La crisis de 1921 —pérdida de los mercados nuevos, e incluso de algunos antiguos—, seria lógica consecuencia de la recuperación de las potencias combatientes tras el advenimiento de la paz. Pero el bache pudo salvarse: la dictadura de Primo de Rivera, que acentuó el proteccionismo y desplegó un amplio programa de obras públicas, abriendo paso resueltamente a las inversiones extranjeras —y que contaba desde 1922 con un nuevo arancel a gusto de los empresarios españoles—, permitió asegurar, acentuándolo, el ritmo del progreso hasta el comienzo de la crisis mundial.

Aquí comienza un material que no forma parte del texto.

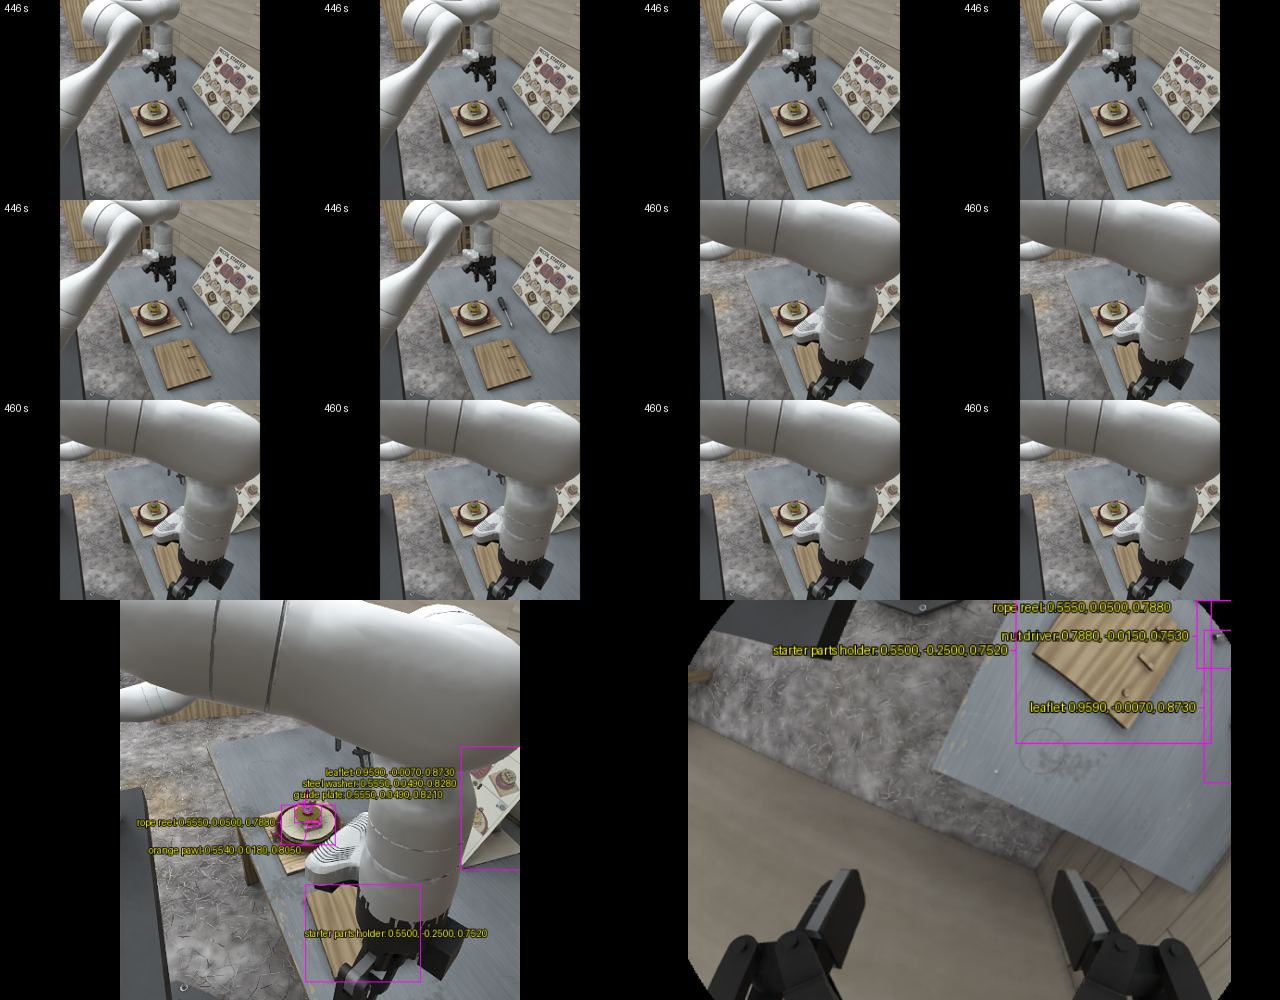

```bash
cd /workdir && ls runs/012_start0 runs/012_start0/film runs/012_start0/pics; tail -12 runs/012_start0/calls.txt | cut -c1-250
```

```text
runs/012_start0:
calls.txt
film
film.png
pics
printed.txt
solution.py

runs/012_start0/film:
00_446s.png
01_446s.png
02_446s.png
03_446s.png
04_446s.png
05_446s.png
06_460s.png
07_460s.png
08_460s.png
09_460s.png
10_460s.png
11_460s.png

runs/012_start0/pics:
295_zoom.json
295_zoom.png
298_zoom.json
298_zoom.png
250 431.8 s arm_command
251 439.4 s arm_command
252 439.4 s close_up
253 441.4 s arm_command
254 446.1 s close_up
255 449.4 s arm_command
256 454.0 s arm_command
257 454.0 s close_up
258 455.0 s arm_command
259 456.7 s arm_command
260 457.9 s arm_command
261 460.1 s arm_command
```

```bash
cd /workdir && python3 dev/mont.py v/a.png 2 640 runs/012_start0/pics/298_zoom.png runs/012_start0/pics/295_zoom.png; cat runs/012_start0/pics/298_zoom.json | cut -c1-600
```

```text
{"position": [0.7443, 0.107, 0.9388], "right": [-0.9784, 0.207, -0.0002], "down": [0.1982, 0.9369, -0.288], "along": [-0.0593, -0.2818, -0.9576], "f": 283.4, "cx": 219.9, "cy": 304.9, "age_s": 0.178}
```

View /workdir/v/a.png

Las alternativas del comercio exterior son paralelas a las que experimenta la producción, según acabamos de ver, en relación con las circunstancias internacionales y las iniciativas internas. La balanza comercial, muy ajustada después de los presupuestos deflacionistas de Fernández Villaverde, mantiene casi su equilibrio a lo largo de toda la etapa —salvo los años insólitos de la guerra mundial—; en efecto, el déficit es apenas perceptible hasta 1914: alrededor de 100 millones anuales sobre un volumen total de 2000 millones (aunque ya en 1913 ha alcanzado los 230,5 millones); en 1914 no rebasa los 144. A partir de 1923, una coyuntura favorable triplica el volumen del comercio exterior (5800 millones de pesetas oro en 1928), si bien crece también de manera alarmante el desnivel de la balanza a favor de las importaciones: entre 1921 y 1924, el saldo anual supone una pérdida de 1200 a 1300 millones de pesetas. Sin embargo, observa Vicens Vives, «esta riada de oro que salió de España se justifica por la necesidad de adquirir bienes de equipo y de consumo después del enriquecimiento inesperado de la Primera Guerra Mundial»[7]. La brillante obra económica de la dictadura acabó suscitando un despegue inflacionista en el que incidió, con fatales repercusiones para la estabilidad del régimen, el impacto de la crisis mundial iniciada en 1929.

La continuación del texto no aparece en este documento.